Ukraine's GUR military intelligence service said Thursday that its forces had used naval drones to destroy two Russian patrol boats off Moscow-annexed Crimea.
The GUR wrote on Telegram that its Group 13 special forces unit "successfully attacked the boats of the aggressor state of Russia in temporarily occupied Crimea" using Ukrainian naval drones.
It said that Russia used fighter planes and helicopters to try to destroy the drones in the Vuzka bay of northwest Crimea, as well as firing on them using small arms and 30 mm cannons.
It posted video footage of a helicopter firing into the water and bright flashes of fire apparently coming from the coast, saying this did not prevent the Ukrainians from "successfully completing their combat mission."
"As a result of the strike, two Russian boats were destroyed," the GUR said, adding that according to preliminary data, they were high-speed amphibious vessels of the KS-701 Tunets type.
The GUR video shows footage from a drone showing it homing in on two moored boats, as well as nighttime footage of a huge explosion sending a plume of smoke up into the air.
The KS-701 small motor boats, made in Russia, are used for coastal patrols.
Ukraine said Russian shelling had killed a male civilian in a village in the northeast Kharkiv region Thursday and another in the southern Kherson region.
Russia said a Ukrainian drone strike on a car carrying agricultural workers killed one person and wounded nine others in its Belgorod border region.
Naval drones
Moscow said earlier it had destroyed two Ukrainian naval drones "heading for Crimea" and intercepted 13 aerial drones in the southern Krasnodar region and over the Black Sea near Crimea.
Russia also said it shot down eight tactical ATACMS missiles over the Sea of Azov, near Crimea.
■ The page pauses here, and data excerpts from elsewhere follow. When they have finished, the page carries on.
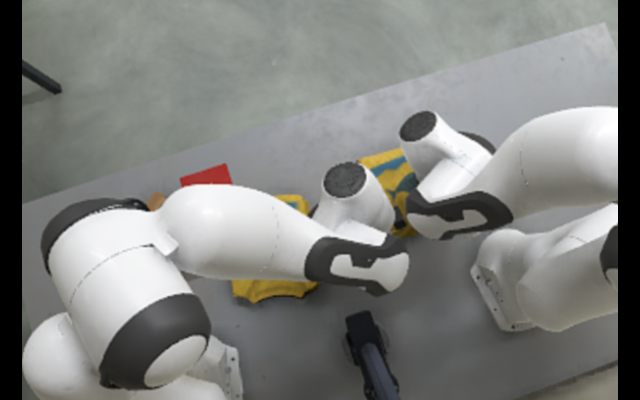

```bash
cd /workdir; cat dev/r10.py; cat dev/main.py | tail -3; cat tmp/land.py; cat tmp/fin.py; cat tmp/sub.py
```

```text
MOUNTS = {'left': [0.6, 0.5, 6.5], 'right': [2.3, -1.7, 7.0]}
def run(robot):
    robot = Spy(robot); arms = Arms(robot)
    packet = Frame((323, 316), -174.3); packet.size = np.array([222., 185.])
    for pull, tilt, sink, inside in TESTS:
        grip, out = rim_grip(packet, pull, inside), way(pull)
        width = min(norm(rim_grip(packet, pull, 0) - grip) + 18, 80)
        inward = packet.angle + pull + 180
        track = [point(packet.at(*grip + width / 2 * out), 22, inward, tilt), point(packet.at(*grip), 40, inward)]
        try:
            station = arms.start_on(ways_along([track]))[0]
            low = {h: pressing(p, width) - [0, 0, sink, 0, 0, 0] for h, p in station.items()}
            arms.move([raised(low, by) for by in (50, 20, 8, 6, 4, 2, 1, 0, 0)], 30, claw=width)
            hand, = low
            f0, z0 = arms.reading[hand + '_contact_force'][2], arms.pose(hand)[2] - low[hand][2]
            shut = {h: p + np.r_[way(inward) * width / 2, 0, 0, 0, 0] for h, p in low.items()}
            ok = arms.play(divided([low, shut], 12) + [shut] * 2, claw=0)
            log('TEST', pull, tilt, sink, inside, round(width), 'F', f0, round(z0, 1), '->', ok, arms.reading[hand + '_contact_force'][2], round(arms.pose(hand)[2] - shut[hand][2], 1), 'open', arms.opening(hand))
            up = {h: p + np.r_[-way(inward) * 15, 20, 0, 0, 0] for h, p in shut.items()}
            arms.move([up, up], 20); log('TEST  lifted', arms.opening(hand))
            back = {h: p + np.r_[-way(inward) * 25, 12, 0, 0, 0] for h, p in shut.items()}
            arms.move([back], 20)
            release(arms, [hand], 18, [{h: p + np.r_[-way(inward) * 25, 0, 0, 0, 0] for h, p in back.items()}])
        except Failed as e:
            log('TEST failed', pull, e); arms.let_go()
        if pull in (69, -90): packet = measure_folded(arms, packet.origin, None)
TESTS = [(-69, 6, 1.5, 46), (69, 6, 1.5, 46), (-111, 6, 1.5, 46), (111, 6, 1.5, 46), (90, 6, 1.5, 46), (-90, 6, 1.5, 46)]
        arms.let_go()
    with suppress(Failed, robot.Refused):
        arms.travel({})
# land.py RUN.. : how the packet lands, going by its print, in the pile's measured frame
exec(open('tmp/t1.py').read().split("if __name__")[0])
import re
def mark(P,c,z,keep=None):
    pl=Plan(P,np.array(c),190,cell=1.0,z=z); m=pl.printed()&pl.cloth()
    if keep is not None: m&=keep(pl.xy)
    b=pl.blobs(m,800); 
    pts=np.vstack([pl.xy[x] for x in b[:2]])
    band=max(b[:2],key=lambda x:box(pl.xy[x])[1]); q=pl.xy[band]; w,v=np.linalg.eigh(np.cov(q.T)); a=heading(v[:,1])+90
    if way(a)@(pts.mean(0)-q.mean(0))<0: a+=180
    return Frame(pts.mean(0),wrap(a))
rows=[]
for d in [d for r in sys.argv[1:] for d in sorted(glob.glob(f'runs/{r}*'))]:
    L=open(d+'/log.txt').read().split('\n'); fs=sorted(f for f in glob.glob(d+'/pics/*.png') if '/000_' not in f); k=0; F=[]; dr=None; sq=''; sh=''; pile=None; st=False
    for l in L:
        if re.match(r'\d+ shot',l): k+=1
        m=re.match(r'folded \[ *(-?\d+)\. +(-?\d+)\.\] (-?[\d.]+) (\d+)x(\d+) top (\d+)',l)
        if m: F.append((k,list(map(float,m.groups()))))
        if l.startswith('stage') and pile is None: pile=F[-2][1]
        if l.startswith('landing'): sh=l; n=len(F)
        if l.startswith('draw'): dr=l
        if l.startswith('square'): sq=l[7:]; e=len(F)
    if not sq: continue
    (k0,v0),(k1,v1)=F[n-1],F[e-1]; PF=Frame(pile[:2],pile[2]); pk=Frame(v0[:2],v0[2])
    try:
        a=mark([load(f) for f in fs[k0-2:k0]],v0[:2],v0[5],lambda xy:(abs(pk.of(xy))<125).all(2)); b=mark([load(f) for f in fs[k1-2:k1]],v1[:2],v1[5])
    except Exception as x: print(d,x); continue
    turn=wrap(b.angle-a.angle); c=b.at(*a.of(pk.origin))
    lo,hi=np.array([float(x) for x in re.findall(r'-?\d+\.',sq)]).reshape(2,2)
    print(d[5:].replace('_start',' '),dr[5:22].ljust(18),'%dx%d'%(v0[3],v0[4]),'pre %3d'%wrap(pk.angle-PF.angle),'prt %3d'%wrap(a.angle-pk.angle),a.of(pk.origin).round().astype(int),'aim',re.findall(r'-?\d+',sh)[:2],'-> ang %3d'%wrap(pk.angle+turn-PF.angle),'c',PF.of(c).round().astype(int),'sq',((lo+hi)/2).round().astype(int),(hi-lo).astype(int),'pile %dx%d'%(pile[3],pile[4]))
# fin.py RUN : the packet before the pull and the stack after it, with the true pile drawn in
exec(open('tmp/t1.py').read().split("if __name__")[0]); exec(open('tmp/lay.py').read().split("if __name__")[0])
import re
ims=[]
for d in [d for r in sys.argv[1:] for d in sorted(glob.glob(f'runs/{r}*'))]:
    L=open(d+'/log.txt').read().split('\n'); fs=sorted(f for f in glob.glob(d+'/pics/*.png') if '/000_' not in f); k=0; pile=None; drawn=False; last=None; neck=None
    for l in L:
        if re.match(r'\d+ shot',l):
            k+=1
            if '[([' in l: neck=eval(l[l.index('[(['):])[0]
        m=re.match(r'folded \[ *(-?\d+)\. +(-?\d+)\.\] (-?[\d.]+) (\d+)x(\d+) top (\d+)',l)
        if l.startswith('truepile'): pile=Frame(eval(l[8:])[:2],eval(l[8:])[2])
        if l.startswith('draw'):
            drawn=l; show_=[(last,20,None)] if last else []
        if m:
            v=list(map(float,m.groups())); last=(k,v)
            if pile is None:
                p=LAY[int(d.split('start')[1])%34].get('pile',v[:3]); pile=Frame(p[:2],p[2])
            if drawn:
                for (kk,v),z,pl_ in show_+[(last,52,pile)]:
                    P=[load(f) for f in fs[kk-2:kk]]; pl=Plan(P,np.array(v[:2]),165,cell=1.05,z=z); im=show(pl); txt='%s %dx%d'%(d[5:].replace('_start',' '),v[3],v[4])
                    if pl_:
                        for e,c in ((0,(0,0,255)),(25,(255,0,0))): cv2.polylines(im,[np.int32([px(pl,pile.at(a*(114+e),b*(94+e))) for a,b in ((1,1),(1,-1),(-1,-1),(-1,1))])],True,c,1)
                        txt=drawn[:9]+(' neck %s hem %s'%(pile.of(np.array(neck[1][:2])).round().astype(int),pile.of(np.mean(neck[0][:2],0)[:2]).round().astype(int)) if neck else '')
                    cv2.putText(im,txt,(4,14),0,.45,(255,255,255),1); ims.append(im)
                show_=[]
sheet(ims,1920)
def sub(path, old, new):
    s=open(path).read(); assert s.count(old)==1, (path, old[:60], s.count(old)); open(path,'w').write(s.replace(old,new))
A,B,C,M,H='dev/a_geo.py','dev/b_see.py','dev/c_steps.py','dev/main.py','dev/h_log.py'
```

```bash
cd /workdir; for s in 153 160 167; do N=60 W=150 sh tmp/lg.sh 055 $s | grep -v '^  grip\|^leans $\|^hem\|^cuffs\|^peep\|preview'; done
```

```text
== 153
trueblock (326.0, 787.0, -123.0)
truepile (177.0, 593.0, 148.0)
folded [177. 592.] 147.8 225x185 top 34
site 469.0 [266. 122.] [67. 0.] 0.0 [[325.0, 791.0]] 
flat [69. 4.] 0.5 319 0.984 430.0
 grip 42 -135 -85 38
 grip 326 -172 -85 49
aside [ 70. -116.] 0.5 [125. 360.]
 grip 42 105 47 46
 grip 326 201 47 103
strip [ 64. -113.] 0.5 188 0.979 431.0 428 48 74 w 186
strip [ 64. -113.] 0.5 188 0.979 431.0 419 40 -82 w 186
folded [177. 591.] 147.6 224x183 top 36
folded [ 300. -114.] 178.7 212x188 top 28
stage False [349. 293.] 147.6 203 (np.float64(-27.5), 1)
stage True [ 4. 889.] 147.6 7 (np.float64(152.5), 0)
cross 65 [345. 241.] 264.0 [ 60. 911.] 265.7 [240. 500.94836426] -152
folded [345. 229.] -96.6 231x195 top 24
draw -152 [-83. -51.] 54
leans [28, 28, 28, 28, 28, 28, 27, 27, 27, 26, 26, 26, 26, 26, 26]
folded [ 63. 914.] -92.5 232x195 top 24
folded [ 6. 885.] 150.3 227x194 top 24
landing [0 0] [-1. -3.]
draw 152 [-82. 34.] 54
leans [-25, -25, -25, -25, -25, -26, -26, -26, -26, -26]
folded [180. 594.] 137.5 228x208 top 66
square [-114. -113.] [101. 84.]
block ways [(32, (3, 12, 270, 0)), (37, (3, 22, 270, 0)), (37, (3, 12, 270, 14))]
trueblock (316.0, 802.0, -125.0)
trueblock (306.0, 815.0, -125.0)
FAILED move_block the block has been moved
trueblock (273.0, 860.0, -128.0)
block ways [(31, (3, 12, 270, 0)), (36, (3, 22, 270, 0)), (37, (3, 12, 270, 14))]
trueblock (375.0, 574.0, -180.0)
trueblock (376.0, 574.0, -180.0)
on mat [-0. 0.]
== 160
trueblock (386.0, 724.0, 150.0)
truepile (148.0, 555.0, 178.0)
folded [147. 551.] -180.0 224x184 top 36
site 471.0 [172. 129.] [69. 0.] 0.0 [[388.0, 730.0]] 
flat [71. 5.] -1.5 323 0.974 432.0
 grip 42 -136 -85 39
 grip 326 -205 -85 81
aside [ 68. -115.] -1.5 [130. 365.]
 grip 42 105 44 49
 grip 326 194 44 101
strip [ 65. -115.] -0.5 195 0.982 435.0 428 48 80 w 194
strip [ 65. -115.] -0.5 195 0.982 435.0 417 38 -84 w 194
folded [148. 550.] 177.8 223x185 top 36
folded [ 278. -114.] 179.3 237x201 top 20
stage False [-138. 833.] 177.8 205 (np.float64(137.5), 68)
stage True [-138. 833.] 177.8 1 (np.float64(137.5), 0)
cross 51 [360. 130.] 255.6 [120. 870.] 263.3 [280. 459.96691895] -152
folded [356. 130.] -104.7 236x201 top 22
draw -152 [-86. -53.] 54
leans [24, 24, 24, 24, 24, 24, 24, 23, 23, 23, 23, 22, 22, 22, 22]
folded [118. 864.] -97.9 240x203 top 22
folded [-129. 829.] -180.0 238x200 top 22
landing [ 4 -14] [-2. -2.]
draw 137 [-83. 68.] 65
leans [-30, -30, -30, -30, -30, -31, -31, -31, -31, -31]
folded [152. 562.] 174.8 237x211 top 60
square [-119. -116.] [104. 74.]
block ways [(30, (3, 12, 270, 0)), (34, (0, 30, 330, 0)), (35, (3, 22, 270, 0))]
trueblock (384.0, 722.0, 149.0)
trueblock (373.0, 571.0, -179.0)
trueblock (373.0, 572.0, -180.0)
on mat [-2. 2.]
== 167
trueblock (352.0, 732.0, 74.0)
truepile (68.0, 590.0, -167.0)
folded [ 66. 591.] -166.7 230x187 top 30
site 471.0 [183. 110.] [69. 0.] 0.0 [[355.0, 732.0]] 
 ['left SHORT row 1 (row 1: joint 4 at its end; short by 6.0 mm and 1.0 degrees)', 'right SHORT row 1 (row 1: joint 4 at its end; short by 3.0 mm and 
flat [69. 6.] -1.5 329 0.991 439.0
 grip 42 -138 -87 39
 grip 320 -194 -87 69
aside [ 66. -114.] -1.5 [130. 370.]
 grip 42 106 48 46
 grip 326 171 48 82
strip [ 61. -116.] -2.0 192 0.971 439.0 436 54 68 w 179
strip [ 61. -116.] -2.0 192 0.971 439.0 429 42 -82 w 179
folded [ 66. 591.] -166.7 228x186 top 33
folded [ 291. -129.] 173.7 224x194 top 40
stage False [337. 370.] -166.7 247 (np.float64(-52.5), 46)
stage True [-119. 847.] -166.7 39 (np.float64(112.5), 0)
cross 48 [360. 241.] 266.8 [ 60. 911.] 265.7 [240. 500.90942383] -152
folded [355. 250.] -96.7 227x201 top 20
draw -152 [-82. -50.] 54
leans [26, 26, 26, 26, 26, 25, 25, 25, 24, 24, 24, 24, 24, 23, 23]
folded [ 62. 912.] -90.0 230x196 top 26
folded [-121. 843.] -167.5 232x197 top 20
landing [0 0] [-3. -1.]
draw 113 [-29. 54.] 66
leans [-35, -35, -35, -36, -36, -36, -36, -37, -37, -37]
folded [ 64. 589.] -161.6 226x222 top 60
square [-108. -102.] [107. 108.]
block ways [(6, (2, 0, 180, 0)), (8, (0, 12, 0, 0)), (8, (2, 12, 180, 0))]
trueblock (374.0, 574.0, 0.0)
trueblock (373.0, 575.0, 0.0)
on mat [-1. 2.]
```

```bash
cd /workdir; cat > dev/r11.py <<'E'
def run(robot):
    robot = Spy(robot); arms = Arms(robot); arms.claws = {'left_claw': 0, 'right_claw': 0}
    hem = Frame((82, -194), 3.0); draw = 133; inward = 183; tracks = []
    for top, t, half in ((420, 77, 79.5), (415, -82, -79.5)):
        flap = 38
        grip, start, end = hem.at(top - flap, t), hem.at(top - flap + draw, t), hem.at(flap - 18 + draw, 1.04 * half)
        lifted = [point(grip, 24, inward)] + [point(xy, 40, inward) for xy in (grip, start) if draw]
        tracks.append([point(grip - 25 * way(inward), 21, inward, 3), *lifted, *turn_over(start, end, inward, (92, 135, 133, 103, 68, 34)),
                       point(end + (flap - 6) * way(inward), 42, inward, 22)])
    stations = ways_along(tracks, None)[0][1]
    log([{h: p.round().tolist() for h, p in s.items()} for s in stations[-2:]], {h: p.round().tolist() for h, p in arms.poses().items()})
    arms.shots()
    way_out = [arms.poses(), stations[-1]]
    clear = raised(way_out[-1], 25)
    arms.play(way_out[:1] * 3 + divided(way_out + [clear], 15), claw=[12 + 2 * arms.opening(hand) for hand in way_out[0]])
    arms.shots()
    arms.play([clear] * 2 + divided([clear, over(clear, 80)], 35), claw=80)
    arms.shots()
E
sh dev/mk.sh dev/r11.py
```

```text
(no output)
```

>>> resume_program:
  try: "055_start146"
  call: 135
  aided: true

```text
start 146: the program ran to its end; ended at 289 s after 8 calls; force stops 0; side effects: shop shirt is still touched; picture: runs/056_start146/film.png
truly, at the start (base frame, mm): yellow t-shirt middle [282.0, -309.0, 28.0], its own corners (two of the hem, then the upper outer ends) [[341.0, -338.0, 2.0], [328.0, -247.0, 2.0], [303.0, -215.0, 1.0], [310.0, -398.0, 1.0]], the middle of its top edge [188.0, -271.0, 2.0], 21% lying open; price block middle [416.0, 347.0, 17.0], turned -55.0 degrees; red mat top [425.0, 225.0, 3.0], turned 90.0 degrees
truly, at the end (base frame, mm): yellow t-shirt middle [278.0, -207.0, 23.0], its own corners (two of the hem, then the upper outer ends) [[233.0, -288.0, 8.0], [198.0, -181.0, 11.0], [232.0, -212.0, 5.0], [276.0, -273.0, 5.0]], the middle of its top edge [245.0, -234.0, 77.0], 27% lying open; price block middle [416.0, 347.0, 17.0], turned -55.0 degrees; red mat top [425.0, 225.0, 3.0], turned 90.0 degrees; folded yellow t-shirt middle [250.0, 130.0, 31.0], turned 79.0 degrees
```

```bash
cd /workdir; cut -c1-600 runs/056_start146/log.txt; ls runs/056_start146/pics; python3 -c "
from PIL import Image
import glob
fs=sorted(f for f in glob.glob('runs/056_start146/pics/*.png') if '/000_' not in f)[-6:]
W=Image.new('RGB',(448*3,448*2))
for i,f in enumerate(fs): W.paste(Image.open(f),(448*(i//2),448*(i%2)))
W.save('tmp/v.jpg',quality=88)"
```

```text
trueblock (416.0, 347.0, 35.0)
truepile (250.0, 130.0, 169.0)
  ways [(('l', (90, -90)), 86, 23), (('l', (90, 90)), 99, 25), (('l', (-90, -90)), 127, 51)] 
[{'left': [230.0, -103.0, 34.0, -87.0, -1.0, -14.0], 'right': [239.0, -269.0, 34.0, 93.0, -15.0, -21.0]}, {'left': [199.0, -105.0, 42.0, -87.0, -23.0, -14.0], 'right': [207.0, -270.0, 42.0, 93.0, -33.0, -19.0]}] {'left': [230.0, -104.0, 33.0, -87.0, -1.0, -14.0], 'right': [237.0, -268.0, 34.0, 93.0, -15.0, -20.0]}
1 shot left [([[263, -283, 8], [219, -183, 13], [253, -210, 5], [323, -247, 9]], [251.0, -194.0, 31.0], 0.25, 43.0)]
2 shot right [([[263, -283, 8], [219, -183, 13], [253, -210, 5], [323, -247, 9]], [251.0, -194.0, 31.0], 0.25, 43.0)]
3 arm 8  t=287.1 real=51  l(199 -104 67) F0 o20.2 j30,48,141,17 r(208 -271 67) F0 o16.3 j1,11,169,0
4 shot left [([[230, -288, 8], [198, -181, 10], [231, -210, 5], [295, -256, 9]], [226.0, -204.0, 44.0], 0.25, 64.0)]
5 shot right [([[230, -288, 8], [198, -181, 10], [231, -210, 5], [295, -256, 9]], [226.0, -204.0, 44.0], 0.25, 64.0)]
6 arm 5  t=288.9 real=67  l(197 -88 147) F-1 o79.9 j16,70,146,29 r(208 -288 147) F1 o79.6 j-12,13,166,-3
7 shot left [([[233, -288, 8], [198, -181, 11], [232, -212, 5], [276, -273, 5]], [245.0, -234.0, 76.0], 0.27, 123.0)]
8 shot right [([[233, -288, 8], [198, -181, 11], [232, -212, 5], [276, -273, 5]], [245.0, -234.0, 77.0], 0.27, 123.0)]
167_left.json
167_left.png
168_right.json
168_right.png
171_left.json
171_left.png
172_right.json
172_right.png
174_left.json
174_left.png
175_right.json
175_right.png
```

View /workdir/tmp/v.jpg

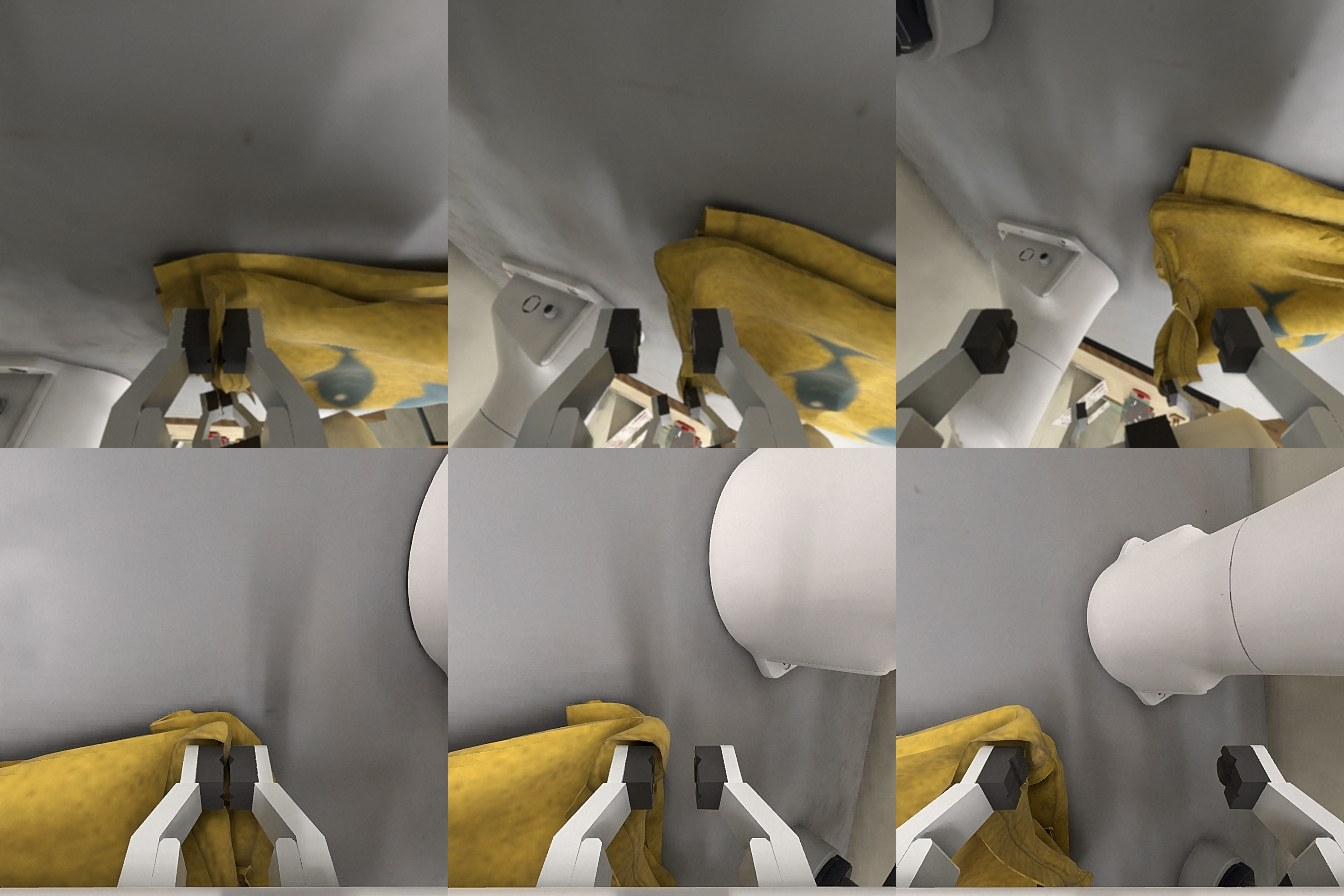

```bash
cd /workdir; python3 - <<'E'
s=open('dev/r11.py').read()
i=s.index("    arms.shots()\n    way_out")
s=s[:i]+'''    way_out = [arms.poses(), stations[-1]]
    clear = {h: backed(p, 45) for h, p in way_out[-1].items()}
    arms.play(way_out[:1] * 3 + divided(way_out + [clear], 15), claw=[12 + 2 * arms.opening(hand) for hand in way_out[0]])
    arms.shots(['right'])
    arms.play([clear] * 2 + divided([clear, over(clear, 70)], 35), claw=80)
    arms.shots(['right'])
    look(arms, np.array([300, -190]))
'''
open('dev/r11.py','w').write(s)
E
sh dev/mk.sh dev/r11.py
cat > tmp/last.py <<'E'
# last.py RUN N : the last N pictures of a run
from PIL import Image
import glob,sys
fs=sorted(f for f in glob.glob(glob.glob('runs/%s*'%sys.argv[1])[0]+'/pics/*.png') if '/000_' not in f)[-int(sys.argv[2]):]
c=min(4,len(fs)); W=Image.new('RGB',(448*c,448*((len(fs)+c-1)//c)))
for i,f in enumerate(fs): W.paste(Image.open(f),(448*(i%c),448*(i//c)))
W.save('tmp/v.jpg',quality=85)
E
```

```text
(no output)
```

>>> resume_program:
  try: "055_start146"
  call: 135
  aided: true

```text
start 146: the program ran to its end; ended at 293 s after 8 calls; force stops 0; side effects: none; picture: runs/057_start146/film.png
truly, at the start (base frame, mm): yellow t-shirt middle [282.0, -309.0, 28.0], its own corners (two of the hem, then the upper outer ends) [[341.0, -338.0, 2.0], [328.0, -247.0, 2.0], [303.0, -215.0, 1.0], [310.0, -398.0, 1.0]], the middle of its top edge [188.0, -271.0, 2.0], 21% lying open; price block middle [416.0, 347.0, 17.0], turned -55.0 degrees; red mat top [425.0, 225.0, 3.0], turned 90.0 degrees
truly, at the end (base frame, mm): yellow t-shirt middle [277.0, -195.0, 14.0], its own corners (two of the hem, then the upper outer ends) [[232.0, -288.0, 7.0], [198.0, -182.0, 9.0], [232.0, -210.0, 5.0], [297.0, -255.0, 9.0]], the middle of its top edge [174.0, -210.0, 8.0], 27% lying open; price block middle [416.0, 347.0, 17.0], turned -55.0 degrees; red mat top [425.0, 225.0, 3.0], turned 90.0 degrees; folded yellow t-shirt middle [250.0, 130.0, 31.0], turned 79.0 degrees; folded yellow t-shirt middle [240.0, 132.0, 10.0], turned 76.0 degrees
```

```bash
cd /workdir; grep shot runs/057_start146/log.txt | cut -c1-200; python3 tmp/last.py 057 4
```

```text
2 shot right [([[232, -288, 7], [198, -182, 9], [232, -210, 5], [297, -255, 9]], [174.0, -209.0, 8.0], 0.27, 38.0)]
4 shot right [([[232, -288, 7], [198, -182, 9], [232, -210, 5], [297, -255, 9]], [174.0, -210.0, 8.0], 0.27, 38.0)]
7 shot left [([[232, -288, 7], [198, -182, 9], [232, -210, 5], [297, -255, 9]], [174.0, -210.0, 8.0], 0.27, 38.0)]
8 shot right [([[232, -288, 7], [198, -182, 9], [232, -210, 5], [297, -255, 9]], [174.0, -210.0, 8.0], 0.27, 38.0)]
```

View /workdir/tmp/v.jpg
Russia's Defense Ministry later said the Black Sea fleet had destroyed four Ukrainian naval drones, without giving details.
Faced with more than two years of Russian bombardments, Ukraine has taken the fight to Russian soil, often targeting energy infrastructure across the border.
Separately, Russia's FSB security service said it had foiled a series of sabotage attacks planned by Ukrainian special services on railway lines in Crimea.
The FSB said it detained four local residents recruited by Ukraine, while their leader, a Russian citizen, was killed during capture by an exploding IUD, Russian news agencies reported.
Russian television said the agents had planned to paralyze the movement of trains so that Ukrainians could attack them with rockets. Video footage showed confiscated cartridges, an old machine gun, a pistol and a Kalashnikov.